Brown Rafeal E. reported acquisition or exercise transactions in this Form 4 filing.

Rapid7, Inc. reported that Chief Financial Officer Rafeal E. Brown received a grant of 275,000 performance stock units (PSUs) under the company’s 2015 Equity Incentive Plan. Each PSU represents a contingent right to receive one share of Rapid7 common stock.

The PSUs may vest over a three-year performance period if Rapid7’s stock price reaches specified thresholds and Mr. Brown remains employed through the end of that period, subject to certain good leaver events. The actual number of shares that may vest can range from 0% to 150% of the 275,000 target units.

Positive

  • None.

Negative

  • None.

Insights

CFO receives sizeable performance-based PSU grant tied to stock price over three years.

The grant of 275,000 performance stock units to Rapid7’s CFO is a compensation event rather than an open-market transaction. It aligns a large portion of his potential equity with the company’s future stock price performance over a defined three-year period.

Because vesting depends on achieving specified stock price thresholds and continued employment, the award is structured to incentivize long-term value creation.

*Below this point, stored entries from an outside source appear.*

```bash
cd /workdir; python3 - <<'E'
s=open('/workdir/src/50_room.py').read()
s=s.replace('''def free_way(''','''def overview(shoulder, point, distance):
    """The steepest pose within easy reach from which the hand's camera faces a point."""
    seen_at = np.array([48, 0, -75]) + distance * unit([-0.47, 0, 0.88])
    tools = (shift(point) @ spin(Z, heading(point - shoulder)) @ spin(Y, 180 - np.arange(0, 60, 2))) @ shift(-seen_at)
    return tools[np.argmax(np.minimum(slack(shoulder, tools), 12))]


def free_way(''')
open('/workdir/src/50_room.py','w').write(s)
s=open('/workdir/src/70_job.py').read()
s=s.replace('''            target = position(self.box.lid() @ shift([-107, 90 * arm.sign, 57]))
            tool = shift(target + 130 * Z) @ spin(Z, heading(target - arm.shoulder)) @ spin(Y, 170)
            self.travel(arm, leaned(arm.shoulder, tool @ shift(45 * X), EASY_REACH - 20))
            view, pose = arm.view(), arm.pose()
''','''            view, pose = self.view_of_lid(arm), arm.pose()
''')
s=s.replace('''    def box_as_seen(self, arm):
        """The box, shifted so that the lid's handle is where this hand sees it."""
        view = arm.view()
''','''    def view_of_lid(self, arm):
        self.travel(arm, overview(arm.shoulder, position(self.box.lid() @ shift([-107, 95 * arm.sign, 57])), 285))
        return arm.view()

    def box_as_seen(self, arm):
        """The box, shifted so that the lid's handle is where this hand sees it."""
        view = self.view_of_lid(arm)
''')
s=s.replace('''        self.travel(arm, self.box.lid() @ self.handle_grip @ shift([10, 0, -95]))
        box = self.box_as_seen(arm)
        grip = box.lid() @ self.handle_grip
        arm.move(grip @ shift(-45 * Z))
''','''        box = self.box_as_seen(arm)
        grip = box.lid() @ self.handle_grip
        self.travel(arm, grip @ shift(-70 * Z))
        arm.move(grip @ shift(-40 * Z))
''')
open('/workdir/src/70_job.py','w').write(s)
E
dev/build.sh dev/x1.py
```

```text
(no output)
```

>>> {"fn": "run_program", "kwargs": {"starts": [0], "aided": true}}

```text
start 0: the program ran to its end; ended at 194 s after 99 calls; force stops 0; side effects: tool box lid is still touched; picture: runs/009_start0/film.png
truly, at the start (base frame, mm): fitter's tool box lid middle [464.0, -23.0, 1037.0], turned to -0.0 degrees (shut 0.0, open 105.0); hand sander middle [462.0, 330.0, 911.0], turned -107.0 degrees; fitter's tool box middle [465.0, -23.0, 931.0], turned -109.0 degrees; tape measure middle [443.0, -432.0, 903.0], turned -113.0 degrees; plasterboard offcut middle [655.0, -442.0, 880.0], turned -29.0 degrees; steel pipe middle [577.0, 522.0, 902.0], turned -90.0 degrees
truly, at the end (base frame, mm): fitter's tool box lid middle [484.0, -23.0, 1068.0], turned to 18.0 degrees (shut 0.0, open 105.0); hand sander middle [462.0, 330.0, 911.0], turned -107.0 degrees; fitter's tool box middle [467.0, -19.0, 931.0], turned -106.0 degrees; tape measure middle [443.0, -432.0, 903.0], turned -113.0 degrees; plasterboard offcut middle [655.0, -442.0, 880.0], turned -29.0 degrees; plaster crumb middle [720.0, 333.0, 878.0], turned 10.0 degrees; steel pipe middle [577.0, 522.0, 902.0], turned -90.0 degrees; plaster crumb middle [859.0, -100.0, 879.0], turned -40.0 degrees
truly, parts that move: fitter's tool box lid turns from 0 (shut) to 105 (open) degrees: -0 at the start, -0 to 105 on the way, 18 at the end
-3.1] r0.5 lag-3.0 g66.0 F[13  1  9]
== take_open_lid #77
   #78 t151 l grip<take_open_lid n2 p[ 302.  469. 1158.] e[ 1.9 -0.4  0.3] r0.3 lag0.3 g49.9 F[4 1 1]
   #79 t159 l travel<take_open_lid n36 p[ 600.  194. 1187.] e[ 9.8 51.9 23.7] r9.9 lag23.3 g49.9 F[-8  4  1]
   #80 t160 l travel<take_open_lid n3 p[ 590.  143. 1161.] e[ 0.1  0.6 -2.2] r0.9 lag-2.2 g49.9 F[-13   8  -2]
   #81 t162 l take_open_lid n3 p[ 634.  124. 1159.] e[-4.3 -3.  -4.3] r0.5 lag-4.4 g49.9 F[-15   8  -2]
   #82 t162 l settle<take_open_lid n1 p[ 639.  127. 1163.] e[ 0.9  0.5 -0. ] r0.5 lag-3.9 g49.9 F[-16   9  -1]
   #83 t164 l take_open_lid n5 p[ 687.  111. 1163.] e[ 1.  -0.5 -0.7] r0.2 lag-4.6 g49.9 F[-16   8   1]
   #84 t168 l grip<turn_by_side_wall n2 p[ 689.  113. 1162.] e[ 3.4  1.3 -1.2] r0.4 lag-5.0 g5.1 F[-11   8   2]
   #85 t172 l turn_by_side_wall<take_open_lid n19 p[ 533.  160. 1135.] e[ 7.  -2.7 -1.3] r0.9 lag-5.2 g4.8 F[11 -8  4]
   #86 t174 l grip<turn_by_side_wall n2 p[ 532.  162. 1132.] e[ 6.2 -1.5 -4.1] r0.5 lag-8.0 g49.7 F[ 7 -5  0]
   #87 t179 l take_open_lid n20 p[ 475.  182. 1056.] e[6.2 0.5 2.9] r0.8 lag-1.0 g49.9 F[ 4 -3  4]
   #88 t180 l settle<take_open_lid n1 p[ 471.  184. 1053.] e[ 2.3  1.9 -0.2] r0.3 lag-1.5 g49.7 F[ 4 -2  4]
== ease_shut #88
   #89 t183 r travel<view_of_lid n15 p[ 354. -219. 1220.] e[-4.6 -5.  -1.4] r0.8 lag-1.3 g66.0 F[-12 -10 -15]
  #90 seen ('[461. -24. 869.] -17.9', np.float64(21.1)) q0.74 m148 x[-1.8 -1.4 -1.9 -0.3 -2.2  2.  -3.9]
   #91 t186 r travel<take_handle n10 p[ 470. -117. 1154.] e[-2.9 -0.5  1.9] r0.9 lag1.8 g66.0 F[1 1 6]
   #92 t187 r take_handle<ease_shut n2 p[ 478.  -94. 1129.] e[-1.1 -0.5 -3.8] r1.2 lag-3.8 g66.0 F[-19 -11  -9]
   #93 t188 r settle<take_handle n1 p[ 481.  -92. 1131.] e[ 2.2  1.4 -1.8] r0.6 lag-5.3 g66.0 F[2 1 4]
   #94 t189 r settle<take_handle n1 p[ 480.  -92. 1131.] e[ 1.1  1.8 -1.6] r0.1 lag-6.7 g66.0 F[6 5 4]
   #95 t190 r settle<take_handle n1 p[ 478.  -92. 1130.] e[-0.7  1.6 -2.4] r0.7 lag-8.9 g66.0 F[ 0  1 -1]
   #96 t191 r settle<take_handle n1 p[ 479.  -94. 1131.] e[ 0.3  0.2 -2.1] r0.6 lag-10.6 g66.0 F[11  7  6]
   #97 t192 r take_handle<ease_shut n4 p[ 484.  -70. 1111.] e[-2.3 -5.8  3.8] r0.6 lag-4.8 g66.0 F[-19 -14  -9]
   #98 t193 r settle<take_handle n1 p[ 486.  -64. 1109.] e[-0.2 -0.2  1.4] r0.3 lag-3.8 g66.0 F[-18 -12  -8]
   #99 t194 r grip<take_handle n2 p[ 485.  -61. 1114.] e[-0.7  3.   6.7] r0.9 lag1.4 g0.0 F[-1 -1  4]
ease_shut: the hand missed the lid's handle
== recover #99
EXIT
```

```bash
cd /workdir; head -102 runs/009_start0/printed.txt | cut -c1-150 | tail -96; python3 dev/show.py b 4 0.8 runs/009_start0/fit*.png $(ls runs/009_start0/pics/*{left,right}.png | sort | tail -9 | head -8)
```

However, it does not reflect a buy or sell decision in the market, so its informational value for near-term trading sentiment is limited.

Insider Brown Rafeal E.
Role Chief Financial Officer
Type Security Shares Price Value
Grant/Award PERFORMANCE RIGHTS 275,000 $0.00 --
Holdings After Transaction: PERFORMANCE RIGHTS — 275,000 shares (Direct)
Footnotes (1)
  1. This security represents performance stock units ("PSUs") granted under the Issuer's 2015 Equity Incentive Plan, as amended, to the Reporting Person. Each PSU represents a contingent right to receive one share of common stock of the Issuer ("Common Stock"). The PSUs are eligible to vest upon the Issuer's Common Stock attaining specified stock price thresholds over a three-year performance period, subject to the Reporting Person's continued employment through the end of the performance period (except for certain good leaver events). The number of PSUs reflected is at the target number of PSUs, and the actual number of PSUs eligible to vest will range from 0% to 150% of the target number of PSUs.
PSU target grant 275,000 units Performance stock units granted to CFO
PSU payout range 0%–150% of target Actual vesting range relative to 275,000 PSUs
Performance period Three years Stock price performance measurement timeframe for PSU vesting
Underlying common shares 275,000 shares Each PSU represents one share of common stock
performance stock units financial
"This security represents performance stock units ("PSUs") granted under the Issuer's 2015 Equity Incentive Plan"
Performance stock units are a type of company award that grants employees shares of stock only if certain performance goals are met. They motivate employees to work toward specific company achievements, aligning their interests with those of shareholders. For investors, they can influence a company's future stock supply and reflect management’s confidence in reaching key targets.
2015 Equity Incentive Plan financial
"PSUs granted under the Issuer's 2015 Equity Incentive Plan, as amended"
good leaver events financial
"subject to the Reporting Person's continued employment through the end of the performance period (except for certain good leaver events)"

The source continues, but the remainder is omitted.